Jamais des femmes n'avaient occupé en même temps les postes de Première ministre, présidente de l'Assemblée nationale et présidente du groupe majoritaire au Palais-Bourbon. Est-ce un signe de féminisation de la vie politique ou une incarnation française de la "falaise de verre", qui voudrait que l'on nomme plus de femmes lors de périodes de crise ? 

Article rédigé par
Théo Uhart - franceinfo
Radio France
Publié
Temps de lecture : 3 min.
Yaël Braun-Pivet (à gauche), Aurore Bergé (à droite) à l'Assemblée et Élisabeth Borne (au centre) à Matignon forment un trio de femmes au pouvoir, une première dans l'histoire politique française. (AFP / MONTAGE FRANCE INFO)

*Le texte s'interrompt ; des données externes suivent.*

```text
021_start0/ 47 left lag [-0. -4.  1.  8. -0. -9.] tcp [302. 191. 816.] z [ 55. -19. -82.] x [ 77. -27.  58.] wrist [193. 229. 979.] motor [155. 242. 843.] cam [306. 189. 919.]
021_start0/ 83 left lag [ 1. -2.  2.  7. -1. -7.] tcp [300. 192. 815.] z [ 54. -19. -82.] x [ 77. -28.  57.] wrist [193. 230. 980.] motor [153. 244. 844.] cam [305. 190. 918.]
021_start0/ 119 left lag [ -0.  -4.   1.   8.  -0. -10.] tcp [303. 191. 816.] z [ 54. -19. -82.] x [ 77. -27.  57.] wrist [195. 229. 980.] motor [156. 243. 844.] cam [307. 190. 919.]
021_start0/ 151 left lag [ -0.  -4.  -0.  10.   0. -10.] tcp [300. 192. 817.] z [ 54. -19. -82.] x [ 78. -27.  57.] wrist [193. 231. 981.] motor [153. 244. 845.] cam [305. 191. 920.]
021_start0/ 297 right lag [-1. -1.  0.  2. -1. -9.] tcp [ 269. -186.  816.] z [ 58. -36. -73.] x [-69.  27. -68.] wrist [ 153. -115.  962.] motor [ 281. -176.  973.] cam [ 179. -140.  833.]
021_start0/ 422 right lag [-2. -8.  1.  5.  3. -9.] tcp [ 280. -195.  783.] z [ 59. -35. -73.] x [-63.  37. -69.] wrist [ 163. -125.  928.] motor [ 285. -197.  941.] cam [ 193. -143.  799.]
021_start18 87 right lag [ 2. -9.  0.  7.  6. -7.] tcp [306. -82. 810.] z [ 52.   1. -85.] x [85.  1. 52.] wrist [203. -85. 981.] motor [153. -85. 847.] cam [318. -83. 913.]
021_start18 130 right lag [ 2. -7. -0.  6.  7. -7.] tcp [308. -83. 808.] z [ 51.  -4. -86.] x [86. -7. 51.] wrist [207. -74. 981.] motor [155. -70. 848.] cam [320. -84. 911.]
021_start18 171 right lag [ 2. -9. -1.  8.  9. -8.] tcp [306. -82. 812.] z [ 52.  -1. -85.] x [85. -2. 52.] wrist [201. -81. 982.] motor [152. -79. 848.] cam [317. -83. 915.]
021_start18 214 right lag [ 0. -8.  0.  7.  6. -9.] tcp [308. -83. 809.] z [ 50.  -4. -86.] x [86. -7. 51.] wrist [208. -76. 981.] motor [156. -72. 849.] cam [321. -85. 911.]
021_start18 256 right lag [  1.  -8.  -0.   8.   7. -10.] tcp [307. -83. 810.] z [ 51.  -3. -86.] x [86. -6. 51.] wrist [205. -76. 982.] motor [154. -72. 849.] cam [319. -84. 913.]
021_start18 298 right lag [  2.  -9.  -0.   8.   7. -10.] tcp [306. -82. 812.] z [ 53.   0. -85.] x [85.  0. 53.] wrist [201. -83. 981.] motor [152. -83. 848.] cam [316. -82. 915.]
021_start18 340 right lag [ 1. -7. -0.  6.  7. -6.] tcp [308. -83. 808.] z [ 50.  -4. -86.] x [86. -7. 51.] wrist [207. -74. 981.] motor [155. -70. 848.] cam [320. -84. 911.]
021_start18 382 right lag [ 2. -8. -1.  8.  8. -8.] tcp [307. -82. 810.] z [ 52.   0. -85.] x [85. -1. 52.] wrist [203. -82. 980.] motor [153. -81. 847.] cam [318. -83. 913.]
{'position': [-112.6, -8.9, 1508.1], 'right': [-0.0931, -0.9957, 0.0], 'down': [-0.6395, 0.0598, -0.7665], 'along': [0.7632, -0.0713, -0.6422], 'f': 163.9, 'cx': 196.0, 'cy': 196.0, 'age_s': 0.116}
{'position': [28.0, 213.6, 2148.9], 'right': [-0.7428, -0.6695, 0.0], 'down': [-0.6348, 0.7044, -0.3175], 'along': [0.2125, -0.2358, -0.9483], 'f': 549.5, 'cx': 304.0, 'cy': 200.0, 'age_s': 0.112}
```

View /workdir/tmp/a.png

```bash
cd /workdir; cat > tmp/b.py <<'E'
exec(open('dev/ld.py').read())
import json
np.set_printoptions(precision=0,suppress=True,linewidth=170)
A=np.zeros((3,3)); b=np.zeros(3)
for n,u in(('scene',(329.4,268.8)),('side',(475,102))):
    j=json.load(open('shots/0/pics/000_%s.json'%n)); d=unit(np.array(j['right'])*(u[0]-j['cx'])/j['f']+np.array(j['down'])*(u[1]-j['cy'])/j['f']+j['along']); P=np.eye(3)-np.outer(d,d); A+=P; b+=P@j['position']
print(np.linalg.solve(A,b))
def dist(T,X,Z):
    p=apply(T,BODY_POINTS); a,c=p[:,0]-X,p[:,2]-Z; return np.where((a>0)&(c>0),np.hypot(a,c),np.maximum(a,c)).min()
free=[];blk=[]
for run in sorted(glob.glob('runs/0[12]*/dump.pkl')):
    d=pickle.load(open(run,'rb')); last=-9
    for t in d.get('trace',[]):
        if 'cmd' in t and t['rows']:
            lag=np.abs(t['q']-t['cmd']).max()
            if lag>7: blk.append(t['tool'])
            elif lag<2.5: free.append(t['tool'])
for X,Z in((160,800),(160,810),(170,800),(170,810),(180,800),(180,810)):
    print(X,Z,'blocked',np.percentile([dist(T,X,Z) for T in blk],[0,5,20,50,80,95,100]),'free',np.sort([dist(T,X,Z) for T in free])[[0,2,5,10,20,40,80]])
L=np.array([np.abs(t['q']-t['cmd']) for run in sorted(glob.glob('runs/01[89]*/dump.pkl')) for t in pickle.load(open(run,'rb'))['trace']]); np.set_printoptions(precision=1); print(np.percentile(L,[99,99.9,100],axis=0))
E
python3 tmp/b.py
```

Elle est la deuxième, elles sont les premières, et elles forment un inédit trio. Avant Élisabeth Borne, seule Édith Cresson avait occupé la fonction de Première ministre dans les années 90. Yaël Braun-Pivet est, elle, la première femme à présider l'Assemblée nationale quand Aurore Bergé est devenue la première députée à présider un groupe majoritaire à l'Assemblée.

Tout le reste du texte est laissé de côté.